All the examples below use [`generateJWK`](/jwk/generating), which returns a key with `alg` baked in — so `sign()`/`verify()` don't need `options.alg`.

<CodeGroup>

```ts [hs256.ts]
const key = await generateJWK("HS256");
// { kty: "oct", k: "...", alg: "HS256", kid: "..." }
```

```ts [rs256.ts]
const { privateKey, publicKey } = await generateJWK("RS256", { modulusLength: 2048 });
// privateKey: JWK_RSA_Private ({ kty: "RSA", d, n, e, p, q, dp, dq, qi, alg, kid })
// publicKey:  JWK_RSA_Public  ({ kty: "RSA", n, e, alg, kid })
```

```ts [ed25519.ts]
const { privateKey, publicKey } = await generateJWK("Ed25519");
// kty: "OKP", crv: "Ed25519", alg: "Ed25519"
```

```ts [es256.ts]
const { privateKey, publicKey } = await generateJWK("ES256");
// kty: "EC", crv: "P-256", alg: "ES256"
```

</CodeGroup>

### Curves

`ES*` uses NIST curves:

- `ES256` → `P-256`
- `ES384` → `P-384`
- `ES512` → `P-521` (note: 521, not 512 — the curve name is `P-521` in JOSE)

`EdDSA` uses Edwards curves:

- `Ed25519` — the common case. Recommended.
- `Ed448` — larger, slower, and currently **experimental in Node.js** (emits an `ExperimentalWarning`).
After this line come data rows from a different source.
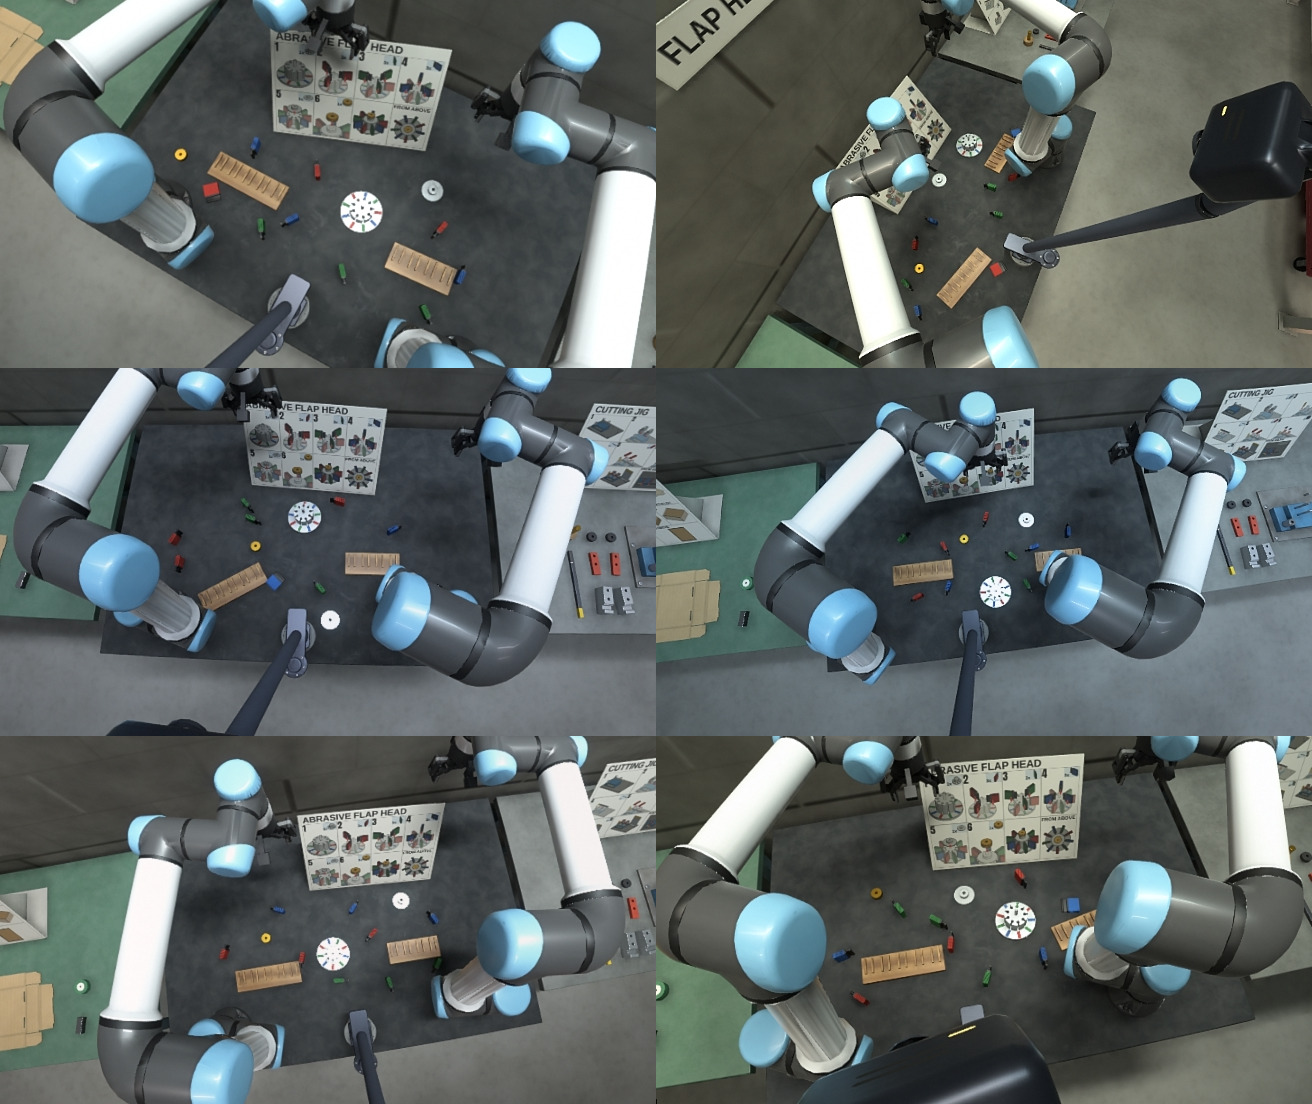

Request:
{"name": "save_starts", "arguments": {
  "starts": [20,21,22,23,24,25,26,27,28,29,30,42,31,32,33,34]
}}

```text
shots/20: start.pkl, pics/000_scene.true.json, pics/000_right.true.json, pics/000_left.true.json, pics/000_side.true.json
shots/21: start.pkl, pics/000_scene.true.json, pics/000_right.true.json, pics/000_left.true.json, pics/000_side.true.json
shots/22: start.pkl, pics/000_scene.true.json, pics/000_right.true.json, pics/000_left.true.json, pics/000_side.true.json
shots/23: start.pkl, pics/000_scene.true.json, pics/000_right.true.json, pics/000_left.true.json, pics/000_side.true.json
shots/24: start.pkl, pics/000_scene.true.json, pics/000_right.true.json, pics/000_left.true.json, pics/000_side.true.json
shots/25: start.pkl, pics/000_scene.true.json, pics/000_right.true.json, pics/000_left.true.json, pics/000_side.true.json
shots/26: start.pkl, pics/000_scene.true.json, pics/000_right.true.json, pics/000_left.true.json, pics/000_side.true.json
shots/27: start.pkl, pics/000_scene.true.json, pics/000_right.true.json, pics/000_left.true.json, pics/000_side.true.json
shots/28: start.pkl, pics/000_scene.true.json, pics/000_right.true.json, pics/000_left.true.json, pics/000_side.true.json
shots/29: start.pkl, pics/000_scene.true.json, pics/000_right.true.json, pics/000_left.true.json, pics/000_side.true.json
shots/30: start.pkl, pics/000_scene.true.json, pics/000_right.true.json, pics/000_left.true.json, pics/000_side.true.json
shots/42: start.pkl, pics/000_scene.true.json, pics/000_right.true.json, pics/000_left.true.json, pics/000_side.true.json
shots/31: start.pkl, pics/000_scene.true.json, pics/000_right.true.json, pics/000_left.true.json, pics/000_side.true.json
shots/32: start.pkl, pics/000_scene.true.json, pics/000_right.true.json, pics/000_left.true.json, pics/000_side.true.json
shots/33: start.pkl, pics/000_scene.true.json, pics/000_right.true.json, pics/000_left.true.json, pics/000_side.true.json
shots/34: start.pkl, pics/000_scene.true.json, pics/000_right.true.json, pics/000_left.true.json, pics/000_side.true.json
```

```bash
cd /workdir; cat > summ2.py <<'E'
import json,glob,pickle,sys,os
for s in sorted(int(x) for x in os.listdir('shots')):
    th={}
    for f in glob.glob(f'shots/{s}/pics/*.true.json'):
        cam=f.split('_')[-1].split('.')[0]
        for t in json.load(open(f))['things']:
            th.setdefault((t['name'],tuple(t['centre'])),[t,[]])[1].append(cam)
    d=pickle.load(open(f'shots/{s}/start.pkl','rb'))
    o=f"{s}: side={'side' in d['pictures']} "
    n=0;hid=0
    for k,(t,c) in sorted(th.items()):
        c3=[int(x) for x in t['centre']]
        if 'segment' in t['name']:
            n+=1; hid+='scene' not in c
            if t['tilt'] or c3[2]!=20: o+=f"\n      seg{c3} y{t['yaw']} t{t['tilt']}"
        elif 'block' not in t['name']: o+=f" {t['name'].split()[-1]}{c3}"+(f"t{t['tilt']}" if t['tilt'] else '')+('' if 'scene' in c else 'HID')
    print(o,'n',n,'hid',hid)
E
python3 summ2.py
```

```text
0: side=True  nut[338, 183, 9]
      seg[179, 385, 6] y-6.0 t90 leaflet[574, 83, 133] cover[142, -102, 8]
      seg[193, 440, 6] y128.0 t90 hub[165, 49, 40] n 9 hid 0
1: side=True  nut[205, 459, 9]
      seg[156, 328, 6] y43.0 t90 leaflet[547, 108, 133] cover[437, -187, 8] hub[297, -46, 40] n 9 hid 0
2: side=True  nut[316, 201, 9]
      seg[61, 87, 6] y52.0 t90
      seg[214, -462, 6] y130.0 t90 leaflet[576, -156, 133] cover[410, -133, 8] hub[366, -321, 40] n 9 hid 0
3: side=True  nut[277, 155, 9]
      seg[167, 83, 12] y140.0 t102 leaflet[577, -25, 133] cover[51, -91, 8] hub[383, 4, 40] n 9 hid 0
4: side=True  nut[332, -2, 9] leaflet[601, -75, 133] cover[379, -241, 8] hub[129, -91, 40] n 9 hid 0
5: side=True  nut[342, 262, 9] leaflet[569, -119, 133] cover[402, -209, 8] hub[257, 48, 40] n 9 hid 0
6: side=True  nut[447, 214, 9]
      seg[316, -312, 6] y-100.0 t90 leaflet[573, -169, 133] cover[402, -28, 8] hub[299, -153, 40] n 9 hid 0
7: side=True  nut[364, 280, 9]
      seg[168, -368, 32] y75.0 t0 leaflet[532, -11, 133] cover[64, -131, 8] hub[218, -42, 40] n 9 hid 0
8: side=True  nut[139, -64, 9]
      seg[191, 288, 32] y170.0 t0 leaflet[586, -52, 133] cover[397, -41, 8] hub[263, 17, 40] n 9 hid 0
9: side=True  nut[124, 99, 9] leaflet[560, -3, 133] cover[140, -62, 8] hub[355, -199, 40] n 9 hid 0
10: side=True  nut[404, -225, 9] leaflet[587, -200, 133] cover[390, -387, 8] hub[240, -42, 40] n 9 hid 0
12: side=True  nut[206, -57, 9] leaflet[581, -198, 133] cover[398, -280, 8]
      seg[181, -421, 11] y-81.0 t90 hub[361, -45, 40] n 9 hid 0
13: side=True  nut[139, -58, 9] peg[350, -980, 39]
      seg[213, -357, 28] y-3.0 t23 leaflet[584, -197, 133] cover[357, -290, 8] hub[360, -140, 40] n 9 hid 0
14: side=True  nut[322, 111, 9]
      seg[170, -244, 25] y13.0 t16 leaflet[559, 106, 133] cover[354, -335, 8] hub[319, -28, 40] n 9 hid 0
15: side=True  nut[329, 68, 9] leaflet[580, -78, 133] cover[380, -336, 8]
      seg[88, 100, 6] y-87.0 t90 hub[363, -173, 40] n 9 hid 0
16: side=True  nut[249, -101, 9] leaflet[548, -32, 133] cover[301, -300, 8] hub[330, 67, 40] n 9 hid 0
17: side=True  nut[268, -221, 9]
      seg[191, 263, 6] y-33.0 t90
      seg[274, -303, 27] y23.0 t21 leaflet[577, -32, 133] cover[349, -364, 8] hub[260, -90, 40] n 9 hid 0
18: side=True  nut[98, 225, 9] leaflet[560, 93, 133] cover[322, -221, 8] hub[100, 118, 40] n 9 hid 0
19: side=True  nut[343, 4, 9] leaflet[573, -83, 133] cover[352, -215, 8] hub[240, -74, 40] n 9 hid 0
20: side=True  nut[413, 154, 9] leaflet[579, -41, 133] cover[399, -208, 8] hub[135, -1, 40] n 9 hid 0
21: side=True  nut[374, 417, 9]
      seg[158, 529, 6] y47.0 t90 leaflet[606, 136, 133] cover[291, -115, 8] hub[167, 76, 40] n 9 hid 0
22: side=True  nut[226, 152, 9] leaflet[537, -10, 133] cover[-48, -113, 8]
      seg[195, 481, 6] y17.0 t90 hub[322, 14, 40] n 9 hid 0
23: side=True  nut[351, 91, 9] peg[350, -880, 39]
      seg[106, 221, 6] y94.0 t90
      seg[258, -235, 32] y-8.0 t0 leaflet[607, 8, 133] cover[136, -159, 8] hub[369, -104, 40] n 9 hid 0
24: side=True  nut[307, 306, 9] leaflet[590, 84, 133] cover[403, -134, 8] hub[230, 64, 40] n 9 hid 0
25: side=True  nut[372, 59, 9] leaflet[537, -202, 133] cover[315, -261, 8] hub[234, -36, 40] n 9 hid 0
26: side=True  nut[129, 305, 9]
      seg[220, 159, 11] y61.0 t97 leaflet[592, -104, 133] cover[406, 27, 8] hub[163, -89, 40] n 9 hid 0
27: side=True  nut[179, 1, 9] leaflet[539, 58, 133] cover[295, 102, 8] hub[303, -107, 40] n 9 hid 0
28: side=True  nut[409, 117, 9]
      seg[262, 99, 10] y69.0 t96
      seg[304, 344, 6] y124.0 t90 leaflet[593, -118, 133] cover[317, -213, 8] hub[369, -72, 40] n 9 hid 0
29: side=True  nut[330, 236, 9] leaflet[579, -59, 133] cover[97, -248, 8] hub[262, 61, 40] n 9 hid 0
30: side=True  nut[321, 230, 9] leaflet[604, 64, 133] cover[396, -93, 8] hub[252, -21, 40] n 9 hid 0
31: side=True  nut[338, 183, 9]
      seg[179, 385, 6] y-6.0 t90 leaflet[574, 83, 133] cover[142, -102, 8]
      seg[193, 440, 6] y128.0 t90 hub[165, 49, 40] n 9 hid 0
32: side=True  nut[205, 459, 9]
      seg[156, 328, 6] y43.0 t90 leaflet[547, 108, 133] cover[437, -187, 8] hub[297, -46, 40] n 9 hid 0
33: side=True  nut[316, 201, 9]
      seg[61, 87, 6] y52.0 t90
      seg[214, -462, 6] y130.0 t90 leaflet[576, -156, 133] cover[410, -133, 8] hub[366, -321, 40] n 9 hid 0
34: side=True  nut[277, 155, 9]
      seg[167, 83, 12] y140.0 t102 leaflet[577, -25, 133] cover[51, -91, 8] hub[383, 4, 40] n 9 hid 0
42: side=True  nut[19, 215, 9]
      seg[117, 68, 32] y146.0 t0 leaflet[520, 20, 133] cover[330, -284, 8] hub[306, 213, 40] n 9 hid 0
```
## Which identifier goes in the header?

`sign()` always writes the signer's algorithm into the protected header as `alg`. `verify()` reads it back and checks it against the allowlist ([`algorithms`](/jwt/jws/verifying#algorithm-allowlist) option, or inferred from the key).

Never attempt to infer the algorithm yourself by parsing the header — that's the attack vector behind the "`alg: none`" family of JWT CVEs. Let unjwt do the match.